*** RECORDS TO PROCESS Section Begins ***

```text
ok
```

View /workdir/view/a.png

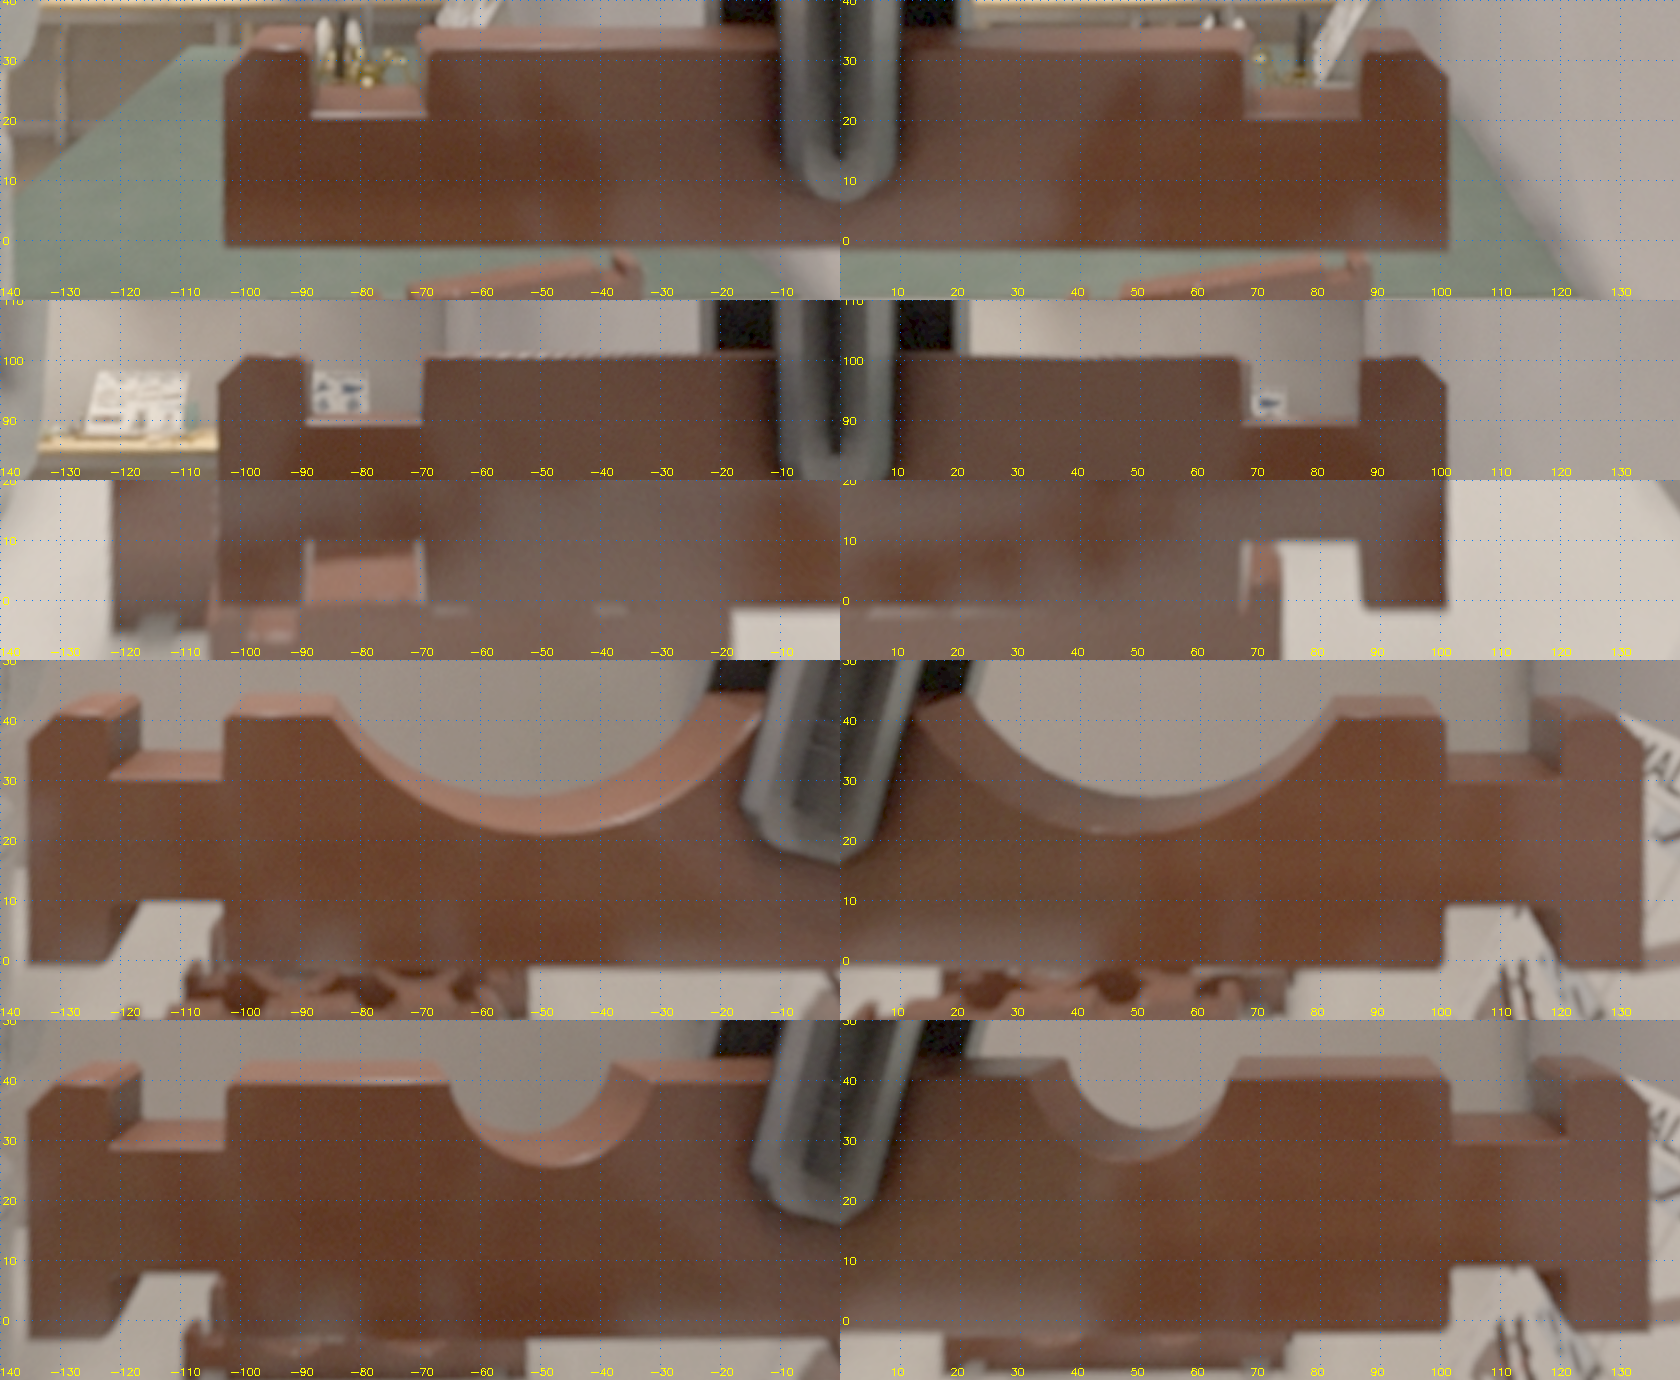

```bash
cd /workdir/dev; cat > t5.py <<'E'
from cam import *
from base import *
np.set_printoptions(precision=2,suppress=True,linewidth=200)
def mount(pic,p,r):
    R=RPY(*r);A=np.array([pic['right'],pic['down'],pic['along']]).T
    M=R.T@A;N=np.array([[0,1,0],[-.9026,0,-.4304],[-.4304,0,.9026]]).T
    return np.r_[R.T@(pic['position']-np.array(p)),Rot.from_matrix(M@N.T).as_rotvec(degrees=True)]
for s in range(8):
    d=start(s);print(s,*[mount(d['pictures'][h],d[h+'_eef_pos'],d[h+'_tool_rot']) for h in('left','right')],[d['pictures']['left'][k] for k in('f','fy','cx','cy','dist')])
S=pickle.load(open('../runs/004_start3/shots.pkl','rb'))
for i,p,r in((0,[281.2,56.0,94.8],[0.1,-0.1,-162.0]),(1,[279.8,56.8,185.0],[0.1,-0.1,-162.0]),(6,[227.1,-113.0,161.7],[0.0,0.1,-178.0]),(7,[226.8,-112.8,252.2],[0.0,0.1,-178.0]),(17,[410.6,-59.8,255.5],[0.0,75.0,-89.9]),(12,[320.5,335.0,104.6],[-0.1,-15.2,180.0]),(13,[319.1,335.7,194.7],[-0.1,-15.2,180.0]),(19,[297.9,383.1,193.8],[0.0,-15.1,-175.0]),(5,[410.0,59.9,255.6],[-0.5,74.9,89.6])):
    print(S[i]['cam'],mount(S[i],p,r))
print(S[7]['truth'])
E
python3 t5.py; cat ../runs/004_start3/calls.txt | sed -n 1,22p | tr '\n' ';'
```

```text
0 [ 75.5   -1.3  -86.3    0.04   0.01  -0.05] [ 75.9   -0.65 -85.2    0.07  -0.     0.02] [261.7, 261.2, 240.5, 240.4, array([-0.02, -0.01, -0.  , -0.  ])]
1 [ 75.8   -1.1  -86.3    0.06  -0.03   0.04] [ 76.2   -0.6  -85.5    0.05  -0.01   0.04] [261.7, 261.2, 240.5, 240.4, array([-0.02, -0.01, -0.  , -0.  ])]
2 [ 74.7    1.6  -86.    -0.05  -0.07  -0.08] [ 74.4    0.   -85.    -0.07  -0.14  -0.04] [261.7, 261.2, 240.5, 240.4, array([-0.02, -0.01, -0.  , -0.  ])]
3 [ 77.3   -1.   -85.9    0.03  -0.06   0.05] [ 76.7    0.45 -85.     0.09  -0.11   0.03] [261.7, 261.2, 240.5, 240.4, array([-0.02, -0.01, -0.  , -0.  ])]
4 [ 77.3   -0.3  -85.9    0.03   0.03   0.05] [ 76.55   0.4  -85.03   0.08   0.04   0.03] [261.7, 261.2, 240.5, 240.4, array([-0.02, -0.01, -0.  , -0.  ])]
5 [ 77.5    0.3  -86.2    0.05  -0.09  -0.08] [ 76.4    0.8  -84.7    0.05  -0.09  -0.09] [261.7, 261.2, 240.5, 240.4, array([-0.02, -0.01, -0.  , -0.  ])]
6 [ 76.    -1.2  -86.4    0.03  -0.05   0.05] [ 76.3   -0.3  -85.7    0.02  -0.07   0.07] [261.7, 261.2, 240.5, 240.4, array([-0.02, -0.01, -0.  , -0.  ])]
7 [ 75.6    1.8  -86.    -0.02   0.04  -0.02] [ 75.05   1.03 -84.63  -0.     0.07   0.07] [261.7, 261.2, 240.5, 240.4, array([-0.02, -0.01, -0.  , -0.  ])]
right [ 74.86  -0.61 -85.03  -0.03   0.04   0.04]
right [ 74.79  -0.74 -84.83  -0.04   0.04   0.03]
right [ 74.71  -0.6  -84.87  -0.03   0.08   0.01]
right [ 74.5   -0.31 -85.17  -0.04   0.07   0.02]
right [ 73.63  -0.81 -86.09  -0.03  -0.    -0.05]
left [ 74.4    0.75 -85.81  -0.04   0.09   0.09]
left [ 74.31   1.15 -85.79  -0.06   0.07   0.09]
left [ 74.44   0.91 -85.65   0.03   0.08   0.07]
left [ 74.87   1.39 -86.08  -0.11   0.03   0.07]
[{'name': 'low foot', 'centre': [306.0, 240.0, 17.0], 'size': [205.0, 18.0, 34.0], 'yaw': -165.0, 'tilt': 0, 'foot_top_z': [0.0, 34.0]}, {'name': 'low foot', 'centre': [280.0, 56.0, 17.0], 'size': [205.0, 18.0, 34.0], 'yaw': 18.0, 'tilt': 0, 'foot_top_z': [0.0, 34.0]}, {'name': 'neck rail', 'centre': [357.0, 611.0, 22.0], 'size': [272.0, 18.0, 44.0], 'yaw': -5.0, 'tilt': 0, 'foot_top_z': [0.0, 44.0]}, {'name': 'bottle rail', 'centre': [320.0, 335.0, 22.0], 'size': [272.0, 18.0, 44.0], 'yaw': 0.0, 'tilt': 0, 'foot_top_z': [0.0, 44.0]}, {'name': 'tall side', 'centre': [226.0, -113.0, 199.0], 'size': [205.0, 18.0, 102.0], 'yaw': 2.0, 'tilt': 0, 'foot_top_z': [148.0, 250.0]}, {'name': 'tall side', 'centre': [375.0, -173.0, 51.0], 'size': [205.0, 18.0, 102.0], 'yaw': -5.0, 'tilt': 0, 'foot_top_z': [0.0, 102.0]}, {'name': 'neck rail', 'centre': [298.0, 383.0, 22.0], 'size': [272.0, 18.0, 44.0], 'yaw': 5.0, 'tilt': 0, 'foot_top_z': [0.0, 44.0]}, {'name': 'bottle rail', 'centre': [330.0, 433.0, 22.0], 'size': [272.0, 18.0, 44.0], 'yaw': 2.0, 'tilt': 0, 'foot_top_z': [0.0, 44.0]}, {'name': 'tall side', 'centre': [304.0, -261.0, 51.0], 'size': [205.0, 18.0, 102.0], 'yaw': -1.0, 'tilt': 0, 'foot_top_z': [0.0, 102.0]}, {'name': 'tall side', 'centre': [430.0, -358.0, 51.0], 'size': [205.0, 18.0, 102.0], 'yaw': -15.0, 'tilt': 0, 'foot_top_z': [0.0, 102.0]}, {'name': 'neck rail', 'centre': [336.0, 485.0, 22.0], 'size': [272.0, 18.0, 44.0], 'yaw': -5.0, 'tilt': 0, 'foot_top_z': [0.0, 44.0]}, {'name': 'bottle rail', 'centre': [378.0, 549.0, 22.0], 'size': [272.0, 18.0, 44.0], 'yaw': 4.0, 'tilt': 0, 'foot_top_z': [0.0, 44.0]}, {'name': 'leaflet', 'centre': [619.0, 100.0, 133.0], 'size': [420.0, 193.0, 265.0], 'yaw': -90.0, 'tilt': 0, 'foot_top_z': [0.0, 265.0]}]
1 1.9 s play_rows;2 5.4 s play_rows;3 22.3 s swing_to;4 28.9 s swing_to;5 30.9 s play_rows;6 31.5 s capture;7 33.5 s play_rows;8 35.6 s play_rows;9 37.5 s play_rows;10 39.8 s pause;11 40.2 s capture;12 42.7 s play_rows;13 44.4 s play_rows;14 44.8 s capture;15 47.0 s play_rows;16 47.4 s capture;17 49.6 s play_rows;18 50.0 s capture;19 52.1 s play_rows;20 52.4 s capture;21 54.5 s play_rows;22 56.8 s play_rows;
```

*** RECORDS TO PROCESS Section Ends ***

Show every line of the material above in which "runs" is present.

S=pickle.load(open('../runs/004_start3/shots.pkl','rb'))
python3 t5.py; cat ../runs/004_start3/calls.txt | sed -n 1,22p | tr '\n' ';'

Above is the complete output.